Rapport annuel de l’ANSSI – Les 5 cybermenaces observées en 2018

5 grandes tendances de la cybermenace observées en 2018
Source de l’image : TheDigitalArtist via Pixabay

Le 15 avril dernier, l’ANSSI (Agence Nationale de la Sécurité des Systèmes d’Information) a dévoilé son rapport annuel lors d’une conférence de presse. L’agence a ainsi recensé 1 869 signalements, 391 incidents hors OIV (opérateurs d’importance vitale), 16 incidents majeurs et 14 opérations de cyberdéfense pour l’année 2018. L’ANSSI a également identifié 5 grandes tendances de la cybermenace observées en France et en Europe en 2018.

Analyse de la cybermenace en 2018 – Les 5 grandes tendances en France et en Europe

1. Cyber-espionnage

Préoccupation majeure de l’ANSSI en 2018, le cyber-espionnage représente le risque le plus élevé pour les organisations selon l’agence.

D’une extrême discrétion et bénéficiant d’importants moyens financiers, les attaquants planifient sur plusieurs années des attaques très ciblées et techniquement très sophistiquées. Il a été constaté en 2018, que ces cyberattaquants s’intéressent de plus en plus aux secteurs d’activité d’importance vitale  et aux infrastructures critiques spécifiques, tels que les secteurs de la défense, de la santé ou de la recherche.

2. Attaques indirectes

Les attaques indirectes ont connu une importante hausse en 2018, selon l’ANSSI. En effet, pour contourner les mesures de sécurité mises en place par les grands groupes, étant de plus en plus conscients du risque cyber, les attaquants visent les intermédiaires, tels que les fournisseurs ou les prestataires, qui sont plus vulnérables, pour atteindre leurs cibles finales.

Compromettre un seul partenaire suffit pour toucher plusieurs entreprises. Il est donc primordial de choisir des partenaires qui placent la sécurité de leur système d’information au premier plan de leurs préoccupations.

3. Opérations de déstabilisation et d’influence

De par la nature des cibles et des revendications, ces attaques à la technicité pourtant modérée, ont souvent un fort impact symbolique. Une augmentation de ces attaques a été constatée en 2018.

4. Cryptojacking

Pour rappel, le cryptojacking est une cyberattaque consistant à utiliser la puissance de l’ordinateur de sa victime afin de miner de la cryptomonnaie.

En 2018, de nombreuses attaques de ce type ont été observées, les attaquants de plus en plus organisés, profitent des failles de sécurité pour compromettre les équipements de leurs victimes en déposant des mineurs de cryptomonnaies sans qu’elles ne s’en aperçoivent.

5. Fraudes en ligne

La fraude en ligne constitue une cybermenace permanente aussi bien pour les entreprises et les grandes organisations que pour les particuliers. L’ANSSI a noté une importante évolution des fraudes en ligne l’année dernière. Les grands opérateurs se préoccupant de plus en plus de la cybersécurité, les attaquants se tournent alors vers des cibles moins exposées mais plus vulnérables, telles que les collectivités territoriales ou les acteurs du secteur de la santé qui ont été ainsi les cibles de nombreuses attaques de phishing en 2018.

Conclusion

La multiplicité et l’ampleur des attaques observées durant l’année 2018, démontrent qu’il est primordial de mettre en place des mesures de sécurité pour prévenir ces cybermenaces, aussi bien au sein des grandes organisations, des grands groupes que des petites entreprises.
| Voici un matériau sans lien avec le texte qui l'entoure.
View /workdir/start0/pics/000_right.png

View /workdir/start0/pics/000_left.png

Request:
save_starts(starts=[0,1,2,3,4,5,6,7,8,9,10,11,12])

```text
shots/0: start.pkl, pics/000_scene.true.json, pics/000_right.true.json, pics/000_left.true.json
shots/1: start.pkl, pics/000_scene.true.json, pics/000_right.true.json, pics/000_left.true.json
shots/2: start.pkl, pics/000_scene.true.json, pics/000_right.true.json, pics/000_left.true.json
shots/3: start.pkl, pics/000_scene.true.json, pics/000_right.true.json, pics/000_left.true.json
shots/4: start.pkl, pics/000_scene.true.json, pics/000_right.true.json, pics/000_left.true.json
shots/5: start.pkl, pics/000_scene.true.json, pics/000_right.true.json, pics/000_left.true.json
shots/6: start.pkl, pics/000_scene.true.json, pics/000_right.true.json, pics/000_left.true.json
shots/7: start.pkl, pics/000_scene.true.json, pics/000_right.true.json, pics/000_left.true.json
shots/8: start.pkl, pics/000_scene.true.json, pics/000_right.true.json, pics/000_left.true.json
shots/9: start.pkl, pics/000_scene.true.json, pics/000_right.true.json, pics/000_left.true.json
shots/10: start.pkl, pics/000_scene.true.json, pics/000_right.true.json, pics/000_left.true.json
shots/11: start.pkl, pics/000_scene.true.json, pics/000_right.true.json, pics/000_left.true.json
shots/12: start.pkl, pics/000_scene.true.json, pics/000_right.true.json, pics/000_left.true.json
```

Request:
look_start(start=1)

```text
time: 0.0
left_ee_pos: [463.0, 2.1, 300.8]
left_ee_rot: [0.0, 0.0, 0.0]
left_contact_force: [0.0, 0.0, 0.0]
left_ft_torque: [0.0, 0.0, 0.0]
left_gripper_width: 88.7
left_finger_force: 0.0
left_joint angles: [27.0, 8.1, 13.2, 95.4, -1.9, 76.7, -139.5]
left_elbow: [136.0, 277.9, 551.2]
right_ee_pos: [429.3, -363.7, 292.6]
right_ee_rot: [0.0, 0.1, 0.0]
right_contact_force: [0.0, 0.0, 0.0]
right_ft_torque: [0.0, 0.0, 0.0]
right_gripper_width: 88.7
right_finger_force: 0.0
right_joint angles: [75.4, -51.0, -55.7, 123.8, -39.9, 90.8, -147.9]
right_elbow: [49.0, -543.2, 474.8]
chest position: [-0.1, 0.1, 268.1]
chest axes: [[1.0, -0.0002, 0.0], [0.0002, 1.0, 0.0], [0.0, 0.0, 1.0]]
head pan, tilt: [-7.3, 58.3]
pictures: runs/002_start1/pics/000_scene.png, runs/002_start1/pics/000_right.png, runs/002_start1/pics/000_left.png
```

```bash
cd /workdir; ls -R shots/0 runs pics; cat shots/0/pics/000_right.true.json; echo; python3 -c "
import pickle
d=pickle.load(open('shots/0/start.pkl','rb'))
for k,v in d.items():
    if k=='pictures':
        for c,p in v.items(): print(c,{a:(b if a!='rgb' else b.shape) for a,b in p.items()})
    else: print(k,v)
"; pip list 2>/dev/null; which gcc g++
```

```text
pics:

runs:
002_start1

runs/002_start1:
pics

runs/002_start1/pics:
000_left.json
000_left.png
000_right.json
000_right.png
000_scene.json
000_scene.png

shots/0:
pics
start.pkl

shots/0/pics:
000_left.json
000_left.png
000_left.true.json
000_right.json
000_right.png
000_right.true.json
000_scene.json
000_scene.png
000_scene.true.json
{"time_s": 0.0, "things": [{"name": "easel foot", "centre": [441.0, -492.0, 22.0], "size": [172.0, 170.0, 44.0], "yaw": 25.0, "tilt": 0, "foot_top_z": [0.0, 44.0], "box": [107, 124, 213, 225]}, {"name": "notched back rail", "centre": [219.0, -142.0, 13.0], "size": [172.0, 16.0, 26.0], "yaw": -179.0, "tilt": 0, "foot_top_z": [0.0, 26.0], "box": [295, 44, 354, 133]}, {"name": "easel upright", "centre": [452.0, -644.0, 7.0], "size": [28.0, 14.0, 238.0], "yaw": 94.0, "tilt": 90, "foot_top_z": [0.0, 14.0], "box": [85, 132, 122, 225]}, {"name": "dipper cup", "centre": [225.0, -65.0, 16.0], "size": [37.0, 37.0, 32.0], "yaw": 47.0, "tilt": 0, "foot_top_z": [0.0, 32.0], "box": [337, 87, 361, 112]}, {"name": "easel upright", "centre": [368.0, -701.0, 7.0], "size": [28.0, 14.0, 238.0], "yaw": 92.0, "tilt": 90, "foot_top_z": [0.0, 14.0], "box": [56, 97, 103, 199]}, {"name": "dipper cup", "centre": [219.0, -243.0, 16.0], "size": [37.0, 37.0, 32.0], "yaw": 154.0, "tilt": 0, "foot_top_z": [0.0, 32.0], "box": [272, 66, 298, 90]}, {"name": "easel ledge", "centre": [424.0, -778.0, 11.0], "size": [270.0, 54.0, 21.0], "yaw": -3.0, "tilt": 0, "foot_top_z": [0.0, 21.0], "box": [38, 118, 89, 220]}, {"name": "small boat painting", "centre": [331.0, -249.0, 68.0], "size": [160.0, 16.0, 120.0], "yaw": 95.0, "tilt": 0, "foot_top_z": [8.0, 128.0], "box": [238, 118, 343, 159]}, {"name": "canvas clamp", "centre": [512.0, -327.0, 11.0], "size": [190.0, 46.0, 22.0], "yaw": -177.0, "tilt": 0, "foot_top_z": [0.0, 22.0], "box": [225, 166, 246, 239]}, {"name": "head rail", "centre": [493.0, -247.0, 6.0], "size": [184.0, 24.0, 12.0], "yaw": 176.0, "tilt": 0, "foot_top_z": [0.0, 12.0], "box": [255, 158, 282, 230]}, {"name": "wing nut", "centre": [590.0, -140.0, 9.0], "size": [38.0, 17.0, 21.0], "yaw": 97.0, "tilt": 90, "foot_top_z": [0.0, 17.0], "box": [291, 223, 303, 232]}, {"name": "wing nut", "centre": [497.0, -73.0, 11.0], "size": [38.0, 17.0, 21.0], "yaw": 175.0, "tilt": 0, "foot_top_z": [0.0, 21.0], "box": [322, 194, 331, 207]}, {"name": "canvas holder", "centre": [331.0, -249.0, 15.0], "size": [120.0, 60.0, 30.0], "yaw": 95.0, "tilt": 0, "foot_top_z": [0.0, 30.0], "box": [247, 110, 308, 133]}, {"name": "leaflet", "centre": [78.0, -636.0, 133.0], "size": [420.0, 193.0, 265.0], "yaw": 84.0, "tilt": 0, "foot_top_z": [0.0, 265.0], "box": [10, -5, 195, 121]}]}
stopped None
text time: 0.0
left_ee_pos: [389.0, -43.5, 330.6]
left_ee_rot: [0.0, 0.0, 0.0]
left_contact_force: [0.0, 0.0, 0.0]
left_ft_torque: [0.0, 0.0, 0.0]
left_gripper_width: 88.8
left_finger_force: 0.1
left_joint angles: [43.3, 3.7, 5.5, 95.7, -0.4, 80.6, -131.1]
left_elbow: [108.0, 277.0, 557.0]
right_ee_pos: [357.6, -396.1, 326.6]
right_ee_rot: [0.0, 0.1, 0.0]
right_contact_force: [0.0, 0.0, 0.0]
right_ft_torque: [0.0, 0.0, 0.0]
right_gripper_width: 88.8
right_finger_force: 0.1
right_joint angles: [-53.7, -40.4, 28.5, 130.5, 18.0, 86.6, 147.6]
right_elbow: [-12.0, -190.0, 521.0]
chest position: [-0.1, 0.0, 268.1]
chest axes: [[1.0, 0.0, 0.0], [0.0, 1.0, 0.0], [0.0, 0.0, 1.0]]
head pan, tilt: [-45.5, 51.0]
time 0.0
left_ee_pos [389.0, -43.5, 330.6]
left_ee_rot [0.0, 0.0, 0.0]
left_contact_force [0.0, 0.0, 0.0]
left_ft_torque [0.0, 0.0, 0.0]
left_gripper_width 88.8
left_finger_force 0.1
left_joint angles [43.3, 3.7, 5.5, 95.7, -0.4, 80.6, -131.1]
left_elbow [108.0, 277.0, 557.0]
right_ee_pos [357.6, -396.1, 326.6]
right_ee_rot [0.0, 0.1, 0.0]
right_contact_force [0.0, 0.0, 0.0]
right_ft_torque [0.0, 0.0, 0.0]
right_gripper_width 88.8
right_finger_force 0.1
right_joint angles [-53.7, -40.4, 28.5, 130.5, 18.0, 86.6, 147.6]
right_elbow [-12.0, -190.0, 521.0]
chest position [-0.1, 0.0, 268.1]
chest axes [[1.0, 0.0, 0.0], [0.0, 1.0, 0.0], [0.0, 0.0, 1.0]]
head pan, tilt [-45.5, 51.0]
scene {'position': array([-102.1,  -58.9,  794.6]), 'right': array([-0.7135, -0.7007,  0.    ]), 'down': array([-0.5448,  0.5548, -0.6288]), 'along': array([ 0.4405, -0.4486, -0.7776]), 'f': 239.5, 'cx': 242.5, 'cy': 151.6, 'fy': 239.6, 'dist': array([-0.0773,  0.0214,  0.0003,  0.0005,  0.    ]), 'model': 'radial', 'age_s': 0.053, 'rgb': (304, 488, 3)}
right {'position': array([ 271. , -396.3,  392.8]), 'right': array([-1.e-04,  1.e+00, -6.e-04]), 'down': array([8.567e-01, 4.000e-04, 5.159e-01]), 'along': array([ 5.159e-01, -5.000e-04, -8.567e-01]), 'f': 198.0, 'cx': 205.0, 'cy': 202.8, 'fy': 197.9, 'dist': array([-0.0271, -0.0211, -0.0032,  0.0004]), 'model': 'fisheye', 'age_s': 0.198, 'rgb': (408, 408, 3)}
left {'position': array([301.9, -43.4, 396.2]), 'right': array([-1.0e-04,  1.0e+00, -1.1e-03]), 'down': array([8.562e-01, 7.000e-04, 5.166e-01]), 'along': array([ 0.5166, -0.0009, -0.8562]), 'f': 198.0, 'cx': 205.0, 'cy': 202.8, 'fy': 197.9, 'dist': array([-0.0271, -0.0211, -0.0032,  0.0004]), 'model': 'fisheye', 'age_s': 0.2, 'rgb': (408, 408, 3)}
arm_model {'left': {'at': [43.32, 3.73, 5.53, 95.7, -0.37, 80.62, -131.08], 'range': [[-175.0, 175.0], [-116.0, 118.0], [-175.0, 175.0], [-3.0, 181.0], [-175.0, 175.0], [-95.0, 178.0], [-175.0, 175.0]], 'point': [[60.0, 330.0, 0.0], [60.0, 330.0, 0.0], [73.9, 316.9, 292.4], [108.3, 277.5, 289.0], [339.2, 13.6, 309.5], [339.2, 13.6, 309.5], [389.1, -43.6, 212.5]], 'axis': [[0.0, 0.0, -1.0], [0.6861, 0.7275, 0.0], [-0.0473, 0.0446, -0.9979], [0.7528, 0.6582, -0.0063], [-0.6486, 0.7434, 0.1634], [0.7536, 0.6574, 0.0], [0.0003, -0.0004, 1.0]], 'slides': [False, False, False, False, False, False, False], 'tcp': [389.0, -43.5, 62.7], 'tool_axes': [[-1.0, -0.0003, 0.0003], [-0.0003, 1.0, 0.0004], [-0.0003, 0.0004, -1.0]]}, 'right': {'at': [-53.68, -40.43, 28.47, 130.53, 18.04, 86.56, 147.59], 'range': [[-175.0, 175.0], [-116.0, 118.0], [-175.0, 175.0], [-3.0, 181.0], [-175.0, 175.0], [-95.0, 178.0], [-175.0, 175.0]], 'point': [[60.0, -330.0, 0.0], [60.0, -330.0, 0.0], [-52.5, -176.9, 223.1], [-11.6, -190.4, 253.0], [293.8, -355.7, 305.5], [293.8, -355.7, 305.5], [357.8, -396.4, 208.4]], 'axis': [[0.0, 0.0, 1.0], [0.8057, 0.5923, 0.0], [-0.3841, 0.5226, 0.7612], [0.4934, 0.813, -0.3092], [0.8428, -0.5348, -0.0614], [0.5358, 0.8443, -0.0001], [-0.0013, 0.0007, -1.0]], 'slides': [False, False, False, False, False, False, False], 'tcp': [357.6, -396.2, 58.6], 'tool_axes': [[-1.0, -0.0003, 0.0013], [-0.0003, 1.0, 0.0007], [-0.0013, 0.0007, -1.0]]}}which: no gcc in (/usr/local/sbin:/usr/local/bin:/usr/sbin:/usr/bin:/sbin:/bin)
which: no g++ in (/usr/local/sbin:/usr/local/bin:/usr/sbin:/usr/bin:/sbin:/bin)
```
« Le constat est sans appel : 2018 prouve une nouvelle fois que le risque numérique, loin d’être éthéré, doit être au cœur de nos préoccupations. Et pas seulement celles de l’ANSSI ! Les attaques informatiques touchent toute la société. C’est pourquoi nous devons tous nous emparer du sujet. », explique Guillaume Poupard, Directeur Général de l’ANSSI.